I think about this a lot. And no, I honestly don’t think so. People forget how all-encompassing, era-defining Britpop was. It was on the news! Every teenager in Britain tried to get tickets for Knebworth. I tell a story in the show about being in a British pub in Portugal in 1997 and someone putting the whole of (What’s The Story) Morning Glory on the jukebox and everyone in that pub knowing every single word. I can’t think of a time that’s happened again. Not even someone like Taylor Swift. Partly that’s a technology issue. The way music is consumed has changed so much, the Spotify algorithm is so powerful, it’s almost impossible for something that isn’t broad, bland, algorithmically calculated to appeal to widest demographic to get traction. There are moments like Charli’s BRAT or the Taylor Swift tour, but they’re still only reaching pockets. If you’re 25 you probably listened to BRAT a lot, but your dad probably hated it. In 1995 my dad loved Oasis. Everybody did. We don’t have the infrastructure to support those monoculture moments anymore, they’re vanishingly rare.
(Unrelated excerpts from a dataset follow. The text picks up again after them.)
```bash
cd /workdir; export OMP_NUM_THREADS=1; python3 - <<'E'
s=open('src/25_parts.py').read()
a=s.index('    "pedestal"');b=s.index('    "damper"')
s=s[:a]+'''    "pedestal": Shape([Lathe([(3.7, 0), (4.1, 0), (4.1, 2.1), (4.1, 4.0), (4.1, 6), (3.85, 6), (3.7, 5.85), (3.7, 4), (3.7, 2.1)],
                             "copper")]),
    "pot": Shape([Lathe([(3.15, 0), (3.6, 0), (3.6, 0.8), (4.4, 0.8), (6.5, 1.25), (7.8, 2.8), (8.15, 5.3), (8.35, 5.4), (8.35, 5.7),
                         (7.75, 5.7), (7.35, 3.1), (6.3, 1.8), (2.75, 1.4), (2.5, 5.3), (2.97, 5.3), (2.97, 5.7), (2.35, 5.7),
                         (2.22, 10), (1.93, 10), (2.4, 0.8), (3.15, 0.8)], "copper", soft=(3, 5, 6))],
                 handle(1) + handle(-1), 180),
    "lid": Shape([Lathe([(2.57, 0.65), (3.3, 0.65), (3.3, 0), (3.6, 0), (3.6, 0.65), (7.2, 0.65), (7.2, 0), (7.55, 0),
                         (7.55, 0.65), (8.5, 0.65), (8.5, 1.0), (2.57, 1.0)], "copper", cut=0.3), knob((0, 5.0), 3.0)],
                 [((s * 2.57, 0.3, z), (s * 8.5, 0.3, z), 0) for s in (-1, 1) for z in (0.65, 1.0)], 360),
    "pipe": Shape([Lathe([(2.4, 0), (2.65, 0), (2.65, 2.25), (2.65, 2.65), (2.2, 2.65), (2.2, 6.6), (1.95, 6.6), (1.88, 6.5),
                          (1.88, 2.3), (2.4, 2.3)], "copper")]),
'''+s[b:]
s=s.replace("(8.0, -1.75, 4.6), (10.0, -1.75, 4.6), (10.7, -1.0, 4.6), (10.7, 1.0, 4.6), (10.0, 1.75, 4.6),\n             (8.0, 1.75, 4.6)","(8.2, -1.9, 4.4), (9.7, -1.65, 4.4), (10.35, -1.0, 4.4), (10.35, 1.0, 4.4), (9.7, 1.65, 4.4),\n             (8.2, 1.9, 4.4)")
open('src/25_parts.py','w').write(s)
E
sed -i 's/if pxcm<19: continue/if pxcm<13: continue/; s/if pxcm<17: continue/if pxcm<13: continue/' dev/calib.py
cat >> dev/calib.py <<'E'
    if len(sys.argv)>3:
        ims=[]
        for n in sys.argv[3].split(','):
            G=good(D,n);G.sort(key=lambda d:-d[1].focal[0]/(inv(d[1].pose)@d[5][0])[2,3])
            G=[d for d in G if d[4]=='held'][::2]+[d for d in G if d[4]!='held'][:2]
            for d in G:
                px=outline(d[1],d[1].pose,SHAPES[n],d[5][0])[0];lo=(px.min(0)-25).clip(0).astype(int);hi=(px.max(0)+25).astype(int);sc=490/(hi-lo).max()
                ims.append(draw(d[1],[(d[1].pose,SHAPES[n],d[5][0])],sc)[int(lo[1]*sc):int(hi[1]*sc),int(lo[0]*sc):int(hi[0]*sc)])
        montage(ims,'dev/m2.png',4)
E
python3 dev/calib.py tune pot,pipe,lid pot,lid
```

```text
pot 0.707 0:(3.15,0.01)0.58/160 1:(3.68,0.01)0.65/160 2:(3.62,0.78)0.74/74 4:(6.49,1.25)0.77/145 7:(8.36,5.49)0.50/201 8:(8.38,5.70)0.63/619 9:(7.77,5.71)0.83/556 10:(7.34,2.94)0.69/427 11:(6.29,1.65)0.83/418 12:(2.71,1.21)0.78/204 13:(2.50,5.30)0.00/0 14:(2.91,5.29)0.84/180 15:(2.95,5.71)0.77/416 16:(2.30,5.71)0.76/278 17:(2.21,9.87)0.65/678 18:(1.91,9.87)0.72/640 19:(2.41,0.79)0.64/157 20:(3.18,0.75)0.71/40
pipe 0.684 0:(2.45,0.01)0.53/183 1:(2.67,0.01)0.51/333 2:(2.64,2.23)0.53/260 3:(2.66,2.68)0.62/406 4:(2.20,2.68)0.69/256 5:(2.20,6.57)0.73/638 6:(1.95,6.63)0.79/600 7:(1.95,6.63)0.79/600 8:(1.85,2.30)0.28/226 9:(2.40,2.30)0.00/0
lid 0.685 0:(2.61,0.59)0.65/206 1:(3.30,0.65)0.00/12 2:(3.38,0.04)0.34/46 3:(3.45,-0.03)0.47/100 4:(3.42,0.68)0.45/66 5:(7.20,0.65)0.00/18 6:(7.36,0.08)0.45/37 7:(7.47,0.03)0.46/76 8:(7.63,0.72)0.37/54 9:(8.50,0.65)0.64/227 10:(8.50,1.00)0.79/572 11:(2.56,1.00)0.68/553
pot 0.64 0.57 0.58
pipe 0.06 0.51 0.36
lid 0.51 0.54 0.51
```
I fundamentally believe they can only come from outsider artists, and we’re rebuilding a music industry that has no place for genuine outsiders in its upper echelons
The Britpop Hour will be performed at 6.10pm in Underbelly Bristo Square (Dairy Room) from 30th July – 25th August (not 11th)
For tickets and more information, visit: https://underbellyedinburgh.co.uk/event/the-britpop-hour.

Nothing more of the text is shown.